Find that sequence models outperform baseline significantly, with the "throw everything in" model (images+MOG2+flow, 13 channels total) performing best when splitting train/val by sequence, and the flow+MOG2 (without any raw image data!) performing best when splitting by location.
Beery S, Wu G, Rathod V, Votel R, Huang J. Context r-cnn: Long term temporal context for per-camera object detection. In Proceedings of the IEEE/CVF Conference on Computer Vision and Pattern Recognition 2020 (pp. 13075-13085).
Propose a novel detection architecture that takes advantage of both short-term (sequence) and long-term (stationary camera for weeks or months) temporal context.
Build on top of Faster R-CNN (with a Resnet-101 backbone), but use only the output from the Faster R-CNN region proposal network, not the classification and refinement stages. Instead, they take the proposed boxes from the RPN, and add a bunch of context/memory features to refine and classify boxes. Before training the final prediction network, the Faster R-CNN backbone is frozen (using either COCO only or a bit of the new training set), and feature banks are generated for all images in a long window (up to a month) and a short window (basically the current sequence), with much more detailed per-box features used in the short window.

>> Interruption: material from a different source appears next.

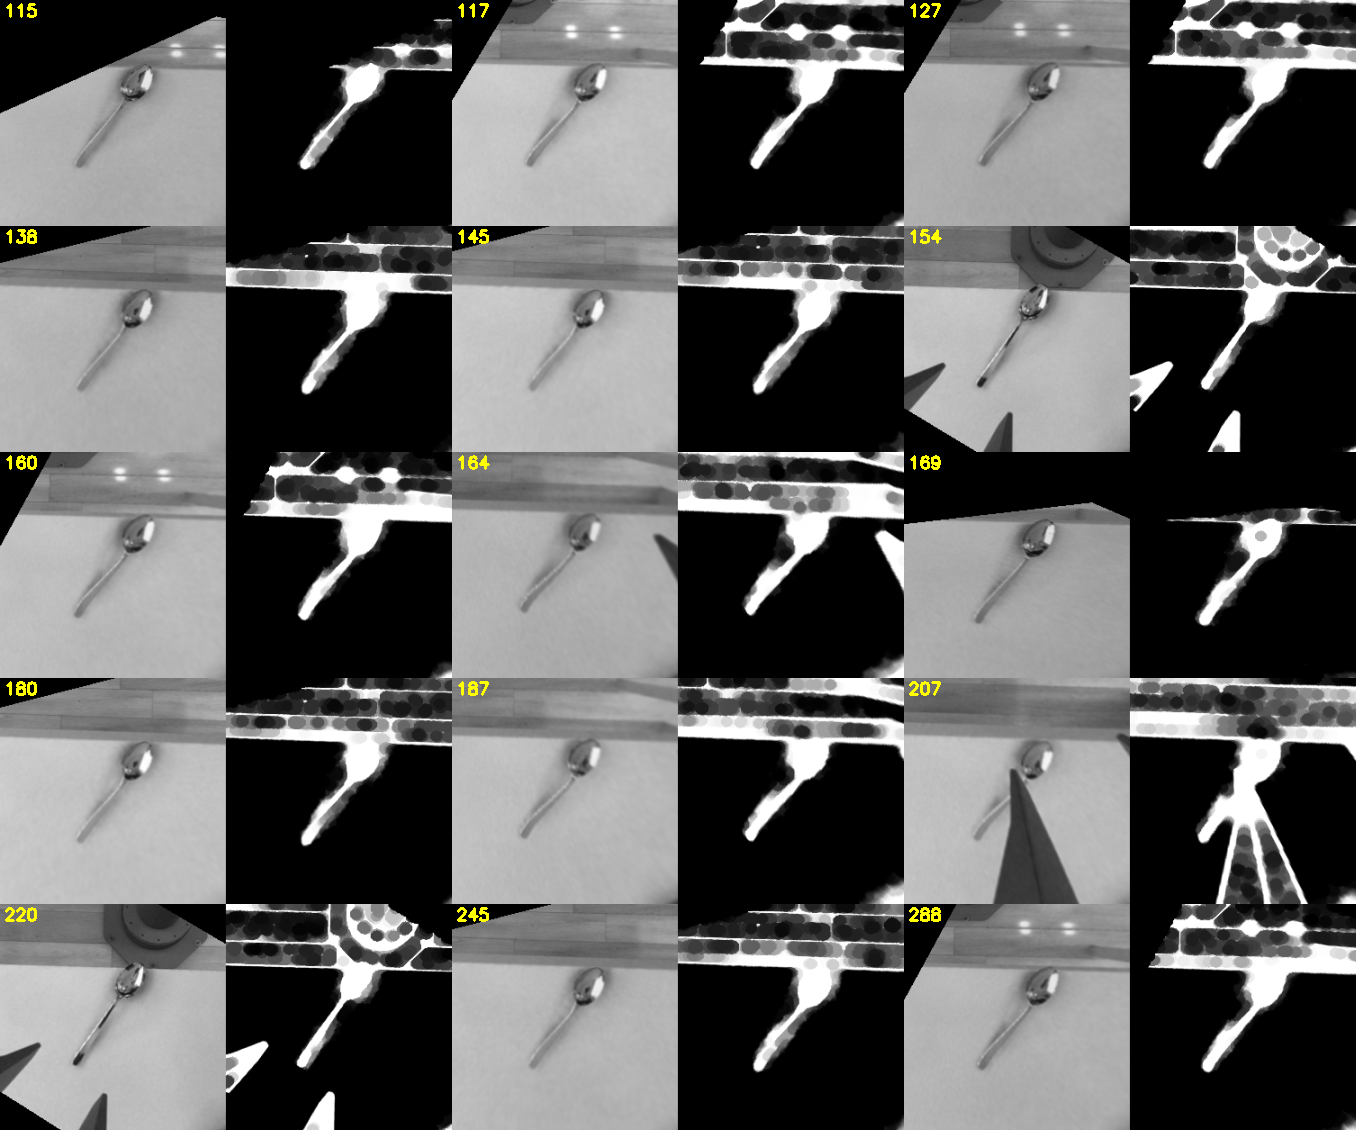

Evaluate on Snapshot Serengeti and Caltech Camera Traps, using the public bounding boxes and labels, along with some MD-generated boxes, as training data. Split train/val based on location.
Find that their method (Context R-CNN) significantly outperforms the single-frame baseline on both data sets (mAP @ 0.5 IoU improvement of 19.5% on CCT and 17.9% on SS) (!). Also compare to simpler methods, e.g. a majority vote over high-confidence single-frame detections provides no improvement at all over the single-frame detector, none of which are competitive with the Context R-CNN result.
Beery S, Liu Y, Morris D, Piavis J, Kapoor A, Joshi N, Meister M, Perona P. Synthetic examples improve generalization for rare classes. IEEE Winter Conference on Applications of Computer Vision 2020 (pp. 863-873).
Propose the use of synthetic data (rendered from 3D animal models) to bolster training data for rare classes. Evaluate on Caltech Camera Traps (splitting by location), and use Unity and AirSim as synthetic environments. Also compare to generating synthetic images by putting synthetic (rendered) animals on real (empty) camera trap backgrounds. See a significant increase in accuracy on the rare classes with even 120 simulated images, with a minimal decrease in accuracy on other classes. Do not see the same benefit (in fact see a negative impact) from just oversampling the rare classes in training. See substantial benefit to significant variation in pose/lighting/model when generating the simulated images.
Shahinfar S, Meek P, Falzon G. “How many images do I need?” Understanding how sample size per class affects deep learning model performance metrics for balanced designs in autonomous wildlife monitoring. Ecological Informatics. 2020 Mar 19:101085.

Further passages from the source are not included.